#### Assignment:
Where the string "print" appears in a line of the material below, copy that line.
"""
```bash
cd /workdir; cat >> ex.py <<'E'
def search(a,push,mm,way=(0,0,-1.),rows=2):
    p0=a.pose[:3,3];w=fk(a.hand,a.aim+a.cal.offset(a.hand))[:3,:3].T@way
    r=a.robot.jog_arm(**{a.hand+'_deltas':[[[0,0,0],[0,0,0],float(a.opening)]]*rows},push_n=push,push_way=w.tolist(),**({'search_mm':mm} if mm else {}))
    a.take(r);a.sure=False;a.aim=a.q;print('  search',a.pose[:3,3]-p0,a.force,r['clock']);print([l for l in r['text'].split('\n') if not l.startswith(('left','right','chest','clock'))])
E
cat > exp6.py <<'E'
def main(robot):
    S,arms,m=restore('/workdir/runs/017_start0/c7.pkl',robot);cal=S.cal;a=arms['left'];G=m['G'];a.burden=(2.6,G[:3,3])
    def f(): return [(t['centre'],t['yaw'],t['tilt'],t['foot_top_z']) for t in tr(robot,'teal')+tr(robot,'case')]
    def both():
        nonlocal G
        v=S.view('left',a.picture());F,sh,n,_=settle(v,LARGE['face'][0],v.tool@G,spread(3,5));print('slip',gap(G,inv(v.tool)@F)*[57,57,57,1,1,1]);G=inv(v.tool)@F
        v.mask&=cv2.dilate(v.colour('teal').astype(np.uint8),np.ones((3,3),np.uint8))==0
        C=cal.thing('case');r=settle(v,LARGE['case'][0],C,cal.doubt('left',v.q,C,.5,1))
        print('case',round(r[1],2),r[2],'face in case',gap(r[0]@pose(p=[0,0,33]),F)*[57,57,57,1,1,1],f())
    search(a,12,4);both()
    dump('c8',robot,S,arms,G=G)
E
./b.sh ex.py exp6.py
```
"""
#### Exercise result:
    a.take(r);a.sure=False;a.aim=a.q;print('  search',a.pose[:3,3]-p0,a.force,r['clock']);print([l for l in r['text'].split('\n') if not l.startswith(('left','right','chest','clock'))])
        v=S.view('left',a.picture());F,sh,n,_=settle(v,LARGE['face'][0],v.tool@G,spread(3,5));print('slip',gap(G,inv(v.tool)@F)*[57,57,57,1,1,1]);G=inv(v.tool)@F
        print('case',round(r[1],2),r[2],'face in case',gap(r[0]@pose(p=[0,0,33]),F)*[57,57,57,1,1,1],f())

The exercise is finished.